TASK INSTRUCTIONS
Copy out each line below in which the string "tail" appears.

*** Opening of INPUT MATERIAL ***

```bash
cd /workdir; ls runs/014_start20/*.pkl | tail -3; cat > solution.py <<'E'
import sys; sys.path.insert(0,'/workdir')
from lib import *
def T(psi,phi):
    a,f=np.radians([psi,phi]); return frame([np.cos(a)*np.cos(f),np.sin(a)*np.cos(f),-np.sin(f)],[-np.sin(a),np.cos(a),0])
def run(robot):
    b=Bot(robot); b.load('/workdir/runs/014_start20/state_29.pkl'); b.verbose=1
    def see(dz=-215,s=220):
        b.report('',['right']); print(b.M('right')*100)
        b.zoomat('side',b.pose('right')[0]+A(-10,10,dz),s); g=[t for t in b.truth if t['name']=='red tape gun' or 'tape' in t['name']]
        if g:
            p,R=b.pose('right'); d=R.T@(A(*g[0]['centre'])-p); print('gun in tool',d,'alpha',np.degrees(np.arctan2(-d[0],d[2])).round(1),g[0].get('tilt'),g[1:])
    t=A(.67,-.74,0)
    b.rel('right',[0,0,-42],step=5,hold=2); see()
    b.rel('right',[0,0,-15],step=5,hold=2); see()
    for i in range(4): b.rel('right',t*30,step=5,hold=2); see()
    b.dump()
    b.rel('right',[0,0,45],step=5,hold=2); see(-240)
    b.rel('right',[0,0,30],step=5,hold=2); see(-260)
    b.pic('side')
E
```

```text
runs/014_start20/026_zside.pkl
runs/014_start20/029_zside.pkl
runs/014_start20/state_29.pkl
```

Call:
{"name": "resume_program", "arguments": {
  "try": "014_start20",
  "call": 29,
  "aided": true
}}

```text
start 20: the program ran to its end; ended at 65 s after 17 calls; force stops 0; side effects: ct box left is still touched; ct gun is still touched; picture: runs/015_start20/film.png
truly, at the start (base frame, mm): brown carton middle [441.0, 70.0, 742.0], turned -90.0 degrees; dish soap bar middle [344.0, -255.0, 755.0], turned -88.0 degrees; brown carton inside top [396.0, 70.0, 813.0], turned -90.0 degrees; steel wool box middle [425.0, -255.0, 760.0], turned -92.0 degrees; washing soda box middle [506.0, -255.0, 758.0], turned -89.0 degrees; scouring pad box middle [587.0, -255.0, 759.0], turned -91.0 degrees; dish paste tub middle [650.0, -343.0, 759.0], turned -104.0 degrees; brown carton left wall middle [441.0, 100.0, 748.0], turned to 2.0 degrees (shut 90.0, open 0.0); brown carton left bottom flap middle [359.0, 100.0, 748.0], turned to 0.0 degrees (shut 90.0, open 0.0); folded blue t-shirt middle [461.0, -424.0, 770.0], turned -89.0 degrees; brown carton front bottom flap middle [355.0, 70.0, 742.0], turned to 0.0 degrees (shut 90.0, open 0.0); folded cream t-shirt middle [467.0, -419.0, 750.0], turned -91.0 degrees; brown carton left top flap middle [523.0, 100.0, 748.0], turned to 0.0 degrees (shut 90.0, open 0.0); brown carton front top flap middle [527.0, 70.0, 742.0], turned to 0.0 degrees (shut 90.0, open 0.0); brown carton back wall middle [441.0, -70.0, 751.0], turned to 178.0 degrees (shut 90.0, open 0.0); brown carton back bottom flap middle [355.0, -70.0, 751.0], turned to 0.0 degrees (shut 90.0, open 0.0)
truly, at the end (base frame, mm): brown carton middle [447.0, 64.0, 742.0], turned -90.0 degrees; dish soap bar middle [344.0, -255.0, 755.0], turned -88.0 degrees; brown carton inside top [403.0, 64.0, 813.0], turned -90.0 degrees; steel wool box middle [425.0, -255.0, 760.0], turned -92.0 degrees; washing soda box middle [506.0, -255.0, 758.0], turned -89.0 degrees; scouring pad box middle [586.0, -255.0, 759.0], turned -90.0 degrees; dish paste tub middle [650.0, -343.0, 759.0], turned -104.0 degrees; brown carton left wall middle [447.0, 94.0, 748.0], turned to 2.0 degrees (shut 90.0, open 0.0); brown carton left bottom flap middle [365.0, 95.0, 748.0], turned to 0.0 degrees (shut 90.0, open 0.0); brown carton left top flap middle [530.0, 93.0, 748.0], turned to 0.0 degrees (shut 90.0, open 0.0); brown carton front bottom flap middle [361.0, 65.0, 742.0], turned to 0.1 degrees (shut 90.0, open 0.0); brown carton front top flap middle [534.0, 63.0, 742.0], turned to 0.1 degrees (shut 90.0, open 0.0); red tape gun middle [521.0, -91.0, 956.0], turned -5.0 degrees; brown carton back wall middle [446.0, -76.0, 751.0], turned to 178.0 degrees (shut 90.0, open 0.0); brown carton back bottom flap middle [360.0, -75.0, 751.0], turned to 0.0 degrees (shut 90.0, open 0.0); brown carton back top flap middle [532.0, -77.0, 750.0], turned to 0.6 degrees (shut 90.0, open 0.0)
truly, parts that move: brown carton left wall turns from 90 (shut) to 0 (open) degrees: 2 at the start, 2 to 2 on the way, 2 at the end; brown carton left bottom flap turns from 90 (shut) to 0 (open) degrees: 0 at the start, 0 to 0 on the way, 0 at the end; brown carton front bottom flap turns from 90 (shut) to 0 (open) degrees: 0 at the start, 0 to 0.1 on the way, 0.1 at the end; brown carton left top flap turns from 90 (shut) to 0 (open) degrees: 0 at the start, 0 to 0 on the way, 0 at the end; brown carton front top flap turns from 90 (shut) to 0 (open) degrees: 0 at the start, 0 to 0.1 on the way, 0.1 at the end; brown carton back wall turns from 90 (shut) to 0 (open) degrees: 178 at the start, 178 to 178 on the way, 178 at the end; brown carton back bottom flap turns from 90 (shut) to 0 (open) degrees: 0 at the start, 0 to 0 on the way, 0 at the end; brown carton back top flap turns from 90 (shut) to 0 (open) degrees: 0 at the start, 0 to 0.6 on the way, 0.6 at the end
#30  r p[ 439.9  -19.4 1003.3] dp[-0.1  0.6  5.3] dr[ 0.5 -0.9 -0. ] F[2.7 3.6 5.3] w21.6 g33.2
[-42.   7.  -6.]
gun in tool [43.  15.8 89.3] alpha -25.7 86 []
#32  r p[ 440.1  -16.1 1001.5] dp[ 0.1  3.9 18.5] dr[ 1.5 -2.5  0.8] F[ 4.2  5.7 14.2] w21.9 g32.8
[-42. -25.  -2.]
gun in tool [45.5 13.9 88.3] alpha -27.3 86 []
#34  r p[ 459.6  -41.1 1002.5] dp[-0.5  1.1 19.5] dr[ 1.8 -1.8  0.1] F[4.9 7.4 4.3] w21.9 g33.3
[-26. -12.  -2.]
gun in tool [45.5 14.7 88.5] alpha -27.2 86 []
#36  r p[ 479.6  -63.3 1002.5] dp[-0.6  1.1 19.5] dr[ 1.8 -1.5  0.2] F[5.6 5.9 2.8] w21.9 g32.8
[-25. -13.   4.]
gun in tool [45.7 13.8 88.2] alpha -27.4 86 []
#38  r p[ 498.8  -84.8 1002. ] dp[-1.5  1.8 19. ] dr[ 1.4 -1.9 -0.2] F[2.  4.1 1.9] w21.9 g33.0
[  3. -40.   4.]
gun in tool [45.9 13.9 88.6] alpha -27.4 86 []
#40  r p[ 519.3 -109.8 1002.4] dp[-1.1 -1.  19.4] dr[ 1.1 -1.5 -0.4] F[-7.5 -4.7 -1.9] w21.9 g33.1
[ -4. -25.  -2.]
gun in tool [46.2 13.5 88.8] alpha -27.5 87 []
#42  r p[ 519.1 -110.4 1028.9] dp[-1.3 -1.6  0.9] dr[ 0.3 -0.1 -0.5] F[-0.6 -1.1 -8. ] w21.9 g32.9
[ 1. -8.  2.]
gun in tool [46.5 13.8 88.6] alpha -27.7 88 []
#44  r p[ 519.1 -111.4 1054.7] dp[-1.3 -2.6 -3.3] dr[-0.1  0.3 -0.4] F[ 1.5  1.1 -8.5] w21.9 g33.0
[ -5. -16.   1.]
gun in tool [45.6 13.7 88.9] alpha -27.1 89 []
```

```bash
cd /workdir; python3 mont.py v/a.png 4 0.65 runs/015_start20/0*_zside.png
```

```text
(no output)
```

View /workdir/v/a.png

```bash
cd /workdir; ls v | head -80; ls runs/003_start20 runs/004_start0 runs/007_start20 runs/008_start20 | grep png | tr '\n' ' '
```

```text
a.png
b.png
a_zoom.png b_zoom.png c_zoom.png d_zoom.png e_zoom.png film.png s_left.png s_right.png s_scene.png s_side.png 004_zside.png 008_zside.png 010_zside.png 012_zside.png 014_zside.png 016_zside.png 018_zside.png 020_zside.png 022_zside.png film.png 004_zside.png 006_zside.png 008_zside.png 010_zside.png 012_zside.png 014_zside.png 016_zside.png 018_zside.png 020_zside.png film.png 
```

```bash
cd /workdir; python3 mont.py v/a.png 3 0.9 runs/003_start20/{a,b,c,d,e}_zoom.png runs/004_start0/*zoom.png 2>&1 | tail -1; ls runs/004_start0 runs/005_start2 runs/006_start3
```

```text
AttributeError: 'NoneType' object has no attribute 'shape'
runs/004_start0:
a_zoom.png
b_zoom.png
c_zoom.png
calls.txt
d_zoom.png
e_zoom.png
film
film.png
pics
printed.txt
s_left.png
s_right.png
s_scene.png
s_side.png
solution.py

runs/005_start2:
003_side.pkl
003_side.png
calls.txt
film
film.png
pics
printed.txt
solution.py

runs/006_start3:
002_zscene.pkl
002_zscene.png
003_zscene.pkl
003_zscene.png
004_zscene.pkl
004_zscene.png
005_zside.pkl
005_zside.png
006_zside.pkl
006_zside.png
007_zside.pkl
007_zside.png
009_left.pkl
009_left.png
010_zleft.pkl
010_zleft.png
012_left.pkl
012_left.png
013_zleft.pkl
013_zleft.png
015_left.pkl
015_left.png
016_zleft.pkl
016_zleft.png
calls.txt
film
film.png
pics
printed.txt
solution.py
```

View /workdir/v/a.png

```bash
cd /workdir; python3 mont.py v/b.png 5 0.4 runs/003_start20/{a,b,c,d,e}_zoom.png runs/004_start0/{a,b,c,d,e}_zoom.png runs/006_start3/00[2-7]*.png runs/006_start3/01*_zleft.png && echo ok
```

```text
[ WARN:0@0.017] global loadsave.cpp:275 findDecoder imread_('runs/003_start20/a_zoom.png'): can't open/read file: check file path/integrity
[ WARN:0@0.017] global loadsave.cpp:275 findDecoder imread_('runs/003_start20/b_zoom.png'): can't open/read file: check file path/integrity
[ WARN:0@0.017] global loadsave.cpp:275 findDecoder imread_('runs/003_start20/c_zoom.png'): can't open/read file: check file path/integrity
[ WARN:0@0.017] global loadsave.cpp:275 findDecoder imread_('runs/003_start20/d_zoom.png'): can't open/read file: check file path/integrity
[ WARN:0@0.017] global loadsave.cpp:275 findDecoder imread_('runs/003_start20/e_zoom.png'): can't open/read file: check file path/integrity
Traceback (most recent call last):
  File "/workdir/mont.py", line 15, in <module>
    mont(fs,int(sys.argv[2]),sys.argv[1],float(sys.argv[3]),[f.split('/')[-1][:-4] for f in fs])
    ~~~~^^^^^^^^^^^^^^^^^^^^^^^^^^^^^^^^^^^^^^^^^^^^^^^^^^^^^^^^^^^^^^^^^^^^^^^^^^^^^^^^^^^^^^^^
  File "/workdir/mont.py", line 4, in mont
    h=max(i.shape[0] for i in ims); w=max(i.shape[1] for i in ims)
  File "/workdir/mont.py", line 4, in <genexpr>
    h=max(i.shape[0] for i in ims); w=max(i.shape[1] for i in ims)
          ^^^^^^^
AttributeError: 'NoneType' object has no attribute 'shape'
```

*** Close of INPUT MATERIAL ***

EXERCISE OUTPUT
cd /workdir; ls runs/014_start20/*.pkl | tail -3; cat > solution.py <<'E'
cd /workdir; python3 mont.py v/a.png 3 0.9 runs/003_start20/{a,b,c,d,e}_zoom.png runs/004_start0/*zoom.png 2>&1 | tail -1; ls runs/004_start0 runs/005_start2 runs/006_start3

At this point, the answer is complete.